PWP Landscape Architecture, the firm who landscaped the National September 11 Memorial & Museum, designed the landscape for the arena and the whole complex of Ciudad de Victoria. Headed by Chris Dimond, The Landscape Architect of the Ciudad De Victoria. The landscape design for phase one includes: The Philippine Arena, the Stadium Gardens, and the Water Gardens. The Philippine Arena landscape design is defined by a curvilinear system of formal trees and covered walkways that echo the elliptical form of the Arena connecting two arrival areas, two plazas and a grand stair that leads to the arena. The Stadium Gardens are defined by vertical layers of palm trees, drifts of informal flowering gardens, and dense hedges that expose two clearings for accommodating large casual gatherings or organized events.

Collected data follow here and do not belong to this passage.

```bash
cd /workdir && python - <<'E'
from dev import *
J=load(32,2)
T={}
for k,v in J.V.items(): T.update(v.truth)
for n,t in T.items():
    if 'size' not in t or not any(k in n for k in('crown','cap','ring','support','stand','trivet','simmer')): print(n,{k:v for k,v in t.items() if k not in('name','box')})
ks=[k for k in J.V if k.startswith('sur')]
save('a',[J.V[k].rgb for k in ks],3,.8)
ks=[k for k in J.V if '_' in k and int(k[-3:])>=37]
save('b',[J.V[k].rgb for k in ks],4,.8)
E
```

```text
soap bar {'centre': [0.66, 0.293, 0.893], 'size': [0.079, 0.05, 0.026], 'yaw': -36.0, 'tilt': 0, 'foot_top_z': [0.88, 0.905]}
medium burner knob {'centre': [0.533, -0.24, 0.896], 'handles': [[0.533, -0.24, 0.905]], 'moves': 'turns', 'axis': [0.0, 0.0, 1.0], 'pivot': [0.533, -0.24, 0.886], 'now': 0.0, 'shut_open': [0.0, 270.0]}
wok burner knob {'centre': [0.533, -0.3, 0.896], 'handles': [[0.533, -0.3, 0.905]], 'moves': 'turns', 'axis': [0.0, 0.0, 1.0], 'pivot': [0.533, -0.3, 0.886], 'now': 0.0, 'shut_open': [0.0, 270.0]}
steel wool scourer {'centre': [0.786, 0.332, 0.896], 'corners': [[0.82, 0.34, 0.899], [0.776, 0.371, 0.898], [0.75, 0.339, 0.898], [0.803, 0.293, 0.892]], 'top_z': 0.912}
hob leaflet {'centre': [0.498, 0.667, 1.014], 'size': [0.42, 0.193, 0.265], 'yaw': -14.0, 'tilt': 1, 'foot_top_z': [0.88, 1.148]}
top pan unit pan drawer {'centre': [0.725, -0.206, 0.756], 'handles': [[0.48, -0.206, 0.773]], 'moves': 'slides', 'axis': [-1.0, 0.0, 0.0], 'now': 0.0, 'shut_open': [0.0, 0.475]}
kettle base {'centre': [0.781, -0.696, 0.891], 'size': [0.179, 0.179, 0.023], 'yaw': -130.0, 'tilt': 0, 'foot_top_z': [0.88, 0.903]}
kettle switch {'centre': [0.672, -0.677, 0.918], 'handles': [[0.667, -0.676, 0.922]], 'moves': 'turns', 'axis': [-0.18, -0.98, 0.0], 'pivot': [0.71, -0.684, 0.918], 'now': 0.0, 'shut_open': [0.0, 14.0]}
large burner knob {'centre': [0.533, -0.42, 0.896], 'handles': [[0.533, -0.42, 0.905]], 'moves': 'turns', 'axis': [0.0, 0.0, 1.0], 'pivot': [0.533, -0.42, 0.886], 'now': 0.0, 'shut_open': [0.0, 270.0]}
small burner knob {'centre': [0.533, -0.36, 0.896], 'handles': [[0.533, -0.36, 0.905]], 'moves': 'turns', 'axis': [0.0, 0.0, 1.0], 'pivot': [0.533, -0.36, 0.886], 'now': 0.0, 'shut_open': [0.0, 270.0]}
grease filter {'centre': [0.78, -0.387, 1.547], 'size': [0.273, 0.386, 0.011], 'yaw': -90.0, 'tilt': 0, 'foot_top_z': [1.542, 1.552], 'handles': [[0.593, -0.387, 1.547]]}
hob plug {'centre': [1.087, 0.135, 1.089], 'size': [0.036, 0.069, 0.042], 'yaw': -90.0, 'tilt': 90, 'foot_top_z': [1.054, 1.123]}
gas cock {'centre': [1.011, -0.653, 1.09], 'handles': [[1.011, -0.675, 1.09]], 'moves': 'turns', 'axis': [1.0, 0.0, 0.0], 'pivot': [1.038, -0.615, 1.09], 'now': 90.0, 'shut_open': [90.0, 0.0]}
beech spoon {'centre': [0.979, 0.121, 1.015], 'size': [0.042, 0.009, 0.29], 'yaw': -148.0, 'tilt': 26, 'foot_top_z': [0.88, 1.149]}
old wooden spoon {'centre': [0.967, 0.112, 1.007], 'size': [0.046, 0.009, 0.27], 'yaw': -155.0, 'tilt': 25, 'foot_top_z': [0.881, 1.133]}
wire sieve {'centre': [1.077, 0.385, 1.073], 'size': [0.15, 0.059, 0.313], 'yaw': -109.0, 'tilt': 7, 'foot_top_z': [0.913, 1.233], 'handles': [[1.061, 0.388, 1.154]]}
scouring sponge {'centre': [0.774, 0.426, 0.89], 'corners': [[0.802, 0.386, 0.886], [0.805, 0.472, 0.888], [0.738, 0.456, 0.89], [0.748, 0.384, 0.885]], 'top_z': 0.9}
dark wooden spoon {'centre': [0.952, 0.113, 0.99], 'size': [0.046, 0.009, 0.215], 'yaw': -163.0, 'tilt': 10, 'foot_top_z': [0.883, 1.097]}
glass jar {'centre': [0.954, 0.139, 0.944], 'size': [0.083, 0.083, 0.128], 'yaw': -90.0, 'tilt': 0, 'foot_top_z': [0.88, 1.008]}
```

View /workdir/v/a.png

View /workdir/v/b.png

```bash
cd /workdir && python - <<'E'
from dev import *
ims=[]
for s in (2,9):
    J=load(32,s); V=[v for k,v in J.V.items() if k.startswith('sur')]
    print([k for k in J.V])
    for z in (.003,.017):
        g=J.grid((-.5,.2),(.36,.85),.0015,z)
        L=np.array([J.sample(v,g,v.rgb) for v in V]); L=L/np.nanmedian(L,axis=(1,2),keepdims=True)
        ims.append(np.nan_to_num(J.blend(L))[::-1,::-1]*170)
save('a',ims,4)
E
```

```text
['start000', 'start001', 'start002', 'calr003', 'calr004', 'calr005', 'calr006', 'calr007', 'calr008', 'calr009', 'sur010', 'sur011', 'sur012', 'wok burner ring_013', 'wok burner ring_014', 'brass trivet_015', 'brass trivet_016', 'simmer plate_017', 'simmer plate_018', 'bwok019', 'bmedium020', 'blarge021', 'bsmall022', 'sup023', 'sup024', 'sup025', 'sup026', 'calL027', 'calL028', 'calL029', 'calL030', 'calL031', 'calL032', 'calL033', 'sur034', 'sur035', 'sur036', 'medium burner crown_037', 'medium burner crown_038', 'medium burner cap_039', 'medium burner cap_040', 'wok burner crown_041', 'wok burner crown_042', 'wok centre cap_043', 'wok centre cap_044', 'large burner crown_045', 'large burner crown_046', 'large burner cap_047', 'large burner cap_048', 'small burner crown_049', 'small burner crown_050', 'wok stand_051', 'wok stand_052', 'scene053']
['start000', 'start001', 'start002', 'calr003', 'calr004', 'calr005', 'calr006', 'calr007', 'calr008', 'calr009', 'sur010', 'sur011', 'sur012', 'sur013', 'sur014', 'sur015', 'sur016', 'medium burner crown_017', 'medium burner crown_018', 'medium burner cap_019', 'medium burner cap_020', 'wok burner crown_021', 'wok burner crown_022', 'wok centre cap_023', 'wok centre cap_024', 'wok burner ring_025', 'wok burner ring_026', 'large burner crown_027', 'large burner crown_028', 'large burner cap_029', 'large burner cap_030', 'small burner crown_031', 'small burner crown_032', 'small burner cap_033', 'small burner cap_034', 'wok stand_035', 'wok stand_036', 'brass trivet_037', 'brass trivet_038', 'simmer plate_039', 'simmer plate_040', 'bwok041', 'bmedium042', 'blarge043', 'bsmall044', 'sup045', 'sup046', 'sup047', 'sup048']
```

A series of outdoor plazas, gardens and performance venues form the setting for the development including: The North and South Arrival Plazas, The Promontory Plaza, The Great Stairs, and Ciudad de Victoria Plaza that are all related to each other with two cross axes (N-S and E-W) that intersect at the Promontory Plaza. These spaces are woven together both by a spine of formal trees and covered walkways that echo the elliptical form of the Arena.

==Records==
On December 31, 2015, the INC claimed three records during its "Countdown to 2016" event at the Ciudad de Victoria, these are Largest Fireworks Display, Longest Line of Sparklers Lit in A Relay, and Most Sparklers Lit Simultaneously.